Он впервые почувствовал темное влечение к приговоренным именно при соборовании молодого солдата Калинина, попавшегося на попытке самострела. Калинин кричал на трибунале, что автомат сам выстрелил, что он отработает и отслужит, и глубоко осознал, и что он единственный сын у матери,- в какой-то момент для него забрезжила надежда: время было относительно мирное, затишье между боями, взысканий он не имел, отличался даже наглостью, с которой строил молодых,- то есть мог, мог еще исправиться; известен был случай, когда он накормил молодого говном, а стало быть, вполне тянул на сержанта,- Плоскорылов на трибунале любовался этим красивым, наглым парнем с сочным ртом и широко посаженными глазами.
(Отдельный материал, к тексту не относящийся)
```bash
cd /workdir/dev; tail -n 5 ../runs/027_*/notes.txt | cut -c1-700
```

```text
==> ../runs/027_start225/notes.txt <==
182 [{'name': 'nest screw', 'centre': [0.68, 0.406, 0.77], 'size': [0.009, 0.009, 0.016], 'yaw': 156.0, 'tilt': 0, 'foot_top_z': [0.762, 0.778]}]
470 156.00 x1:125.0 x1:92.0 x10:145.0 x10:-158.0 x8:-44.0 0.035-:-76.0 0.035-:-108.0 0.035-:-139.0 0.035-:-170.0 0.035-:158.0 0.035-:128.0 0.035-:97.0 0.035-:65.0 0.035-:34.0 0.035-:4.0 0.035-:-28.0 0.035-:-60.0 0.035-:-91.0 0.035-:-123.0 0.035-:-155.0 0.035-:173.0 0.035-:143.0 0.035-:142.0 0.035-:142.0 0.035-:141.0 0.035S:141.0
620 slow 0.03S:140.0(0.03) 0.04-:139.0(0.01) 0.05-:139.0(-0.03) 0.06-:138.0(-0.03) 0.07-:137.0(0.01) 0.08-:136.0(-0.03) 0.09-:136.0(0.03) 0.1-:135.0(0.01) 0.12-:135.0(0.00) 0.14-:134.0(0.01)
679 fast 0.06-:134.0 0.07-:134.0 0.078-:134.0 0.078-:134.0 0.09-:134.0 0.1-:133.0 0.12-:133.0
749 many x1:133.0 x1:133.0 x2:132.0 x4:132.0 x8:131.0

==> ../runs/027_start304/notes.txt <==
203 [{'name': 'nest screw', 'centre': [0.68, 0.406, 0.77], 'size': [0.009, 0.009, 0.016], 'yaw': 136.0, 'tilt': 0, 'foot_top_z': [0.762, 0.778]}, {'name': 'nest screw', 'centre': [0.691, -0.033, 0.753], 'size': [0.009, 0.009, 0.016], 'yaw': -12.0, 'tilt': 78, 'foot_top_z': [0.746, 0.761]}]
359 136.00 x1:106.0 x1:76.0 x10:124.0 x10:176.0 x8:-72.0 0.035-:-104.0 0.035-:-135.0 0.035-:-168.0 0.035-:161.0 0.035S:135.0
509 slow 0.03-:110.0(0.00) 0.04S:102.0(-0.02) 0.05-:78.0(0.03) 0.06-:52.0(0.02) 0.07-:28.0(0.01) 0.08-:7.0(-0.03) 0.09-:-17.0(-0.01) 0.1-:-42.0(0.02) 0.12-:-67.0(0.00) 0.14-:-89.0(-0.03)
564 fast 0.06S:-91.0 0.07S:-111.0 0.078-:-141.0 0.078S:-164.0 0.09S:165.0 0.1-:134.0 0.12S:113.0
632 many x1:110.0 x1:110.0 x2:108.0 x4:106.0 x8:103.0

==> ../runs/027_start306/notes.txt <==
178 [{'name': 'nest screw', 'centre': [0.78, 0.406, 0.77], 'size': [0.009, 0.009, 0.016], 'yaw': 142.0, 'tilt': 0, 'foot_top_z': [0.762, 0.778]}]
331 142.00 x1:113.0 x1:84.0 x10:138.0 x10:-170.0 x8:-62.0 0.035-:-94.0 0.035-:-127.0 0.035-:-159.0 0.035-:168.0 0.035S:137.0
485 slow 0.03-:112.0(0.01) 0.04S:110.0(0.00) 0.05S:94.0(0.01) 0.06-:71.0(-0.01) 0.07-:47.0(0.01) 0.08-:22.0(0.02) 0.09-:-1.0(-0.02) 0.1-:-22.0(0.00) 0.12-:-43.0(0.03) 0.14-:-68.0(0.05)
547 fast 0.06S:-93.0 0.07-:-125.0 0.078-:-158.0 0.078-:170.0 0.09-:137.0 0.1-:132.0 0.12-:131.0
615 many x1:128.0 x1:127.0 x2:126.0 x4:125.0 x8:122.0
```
Однако, когда Калинин профессионально разрыдался и дал несколько прочувствованных клятв отслужить и загладить, капитан-иерей ощутил легкий страх и разочарование. Ему показалось, что Калинина оправдают и он, Плоскорылов, вследствие этого лишится важного и поучительного зрелища. Он никогда еще не соборовал приговоренных и был охвачен лихорадочным возбуждением. Конечно, сохранить отважного строевика для будущей службы тоже хотелось,- но почему-то Плоскорылову казалось, что мертвый Калинин лучше, полезнее живого. Он воспользовался обычной своей прерогативой - взял слово и в два счета убедил суд, что даже если Калинин выстрелил себе в ногу по чистой случайности, это еще опасней, чем самострел. Много ли навоюет солдат, у которого автомат сам собой стреляет в ногу своему обладателю? Это ли зовем мы правильным, вдумчивым отношением к табельному оружию? И не будет ли в высшей степени равновесно, если Калинин за случайный, пусть так, и одиночный выстрел в ногу расплатится закономерным залпом в грудь? В казни ведь важна эстетическая соразмерность, адекватность искупления; "Сим провинился, сим казню, сим очищение свершается, аще же кто помилования взыскует - на хер, на хер!",- процитировал он с особенным наслаждением глас осьмый из свода песнопений "Нельзя помиловать". Стоило Плоскорылову зажурчать своим ласковым голосом, который сам он про себя сравнивал с плавно текущей мягкою сталью,- как и Калинину, и всем его судьям стало ясно, что надеяться не на что. Плоскорылов был не из тех людей, что упускают возвышенные удовольствия. Их в действующей армии и так немного.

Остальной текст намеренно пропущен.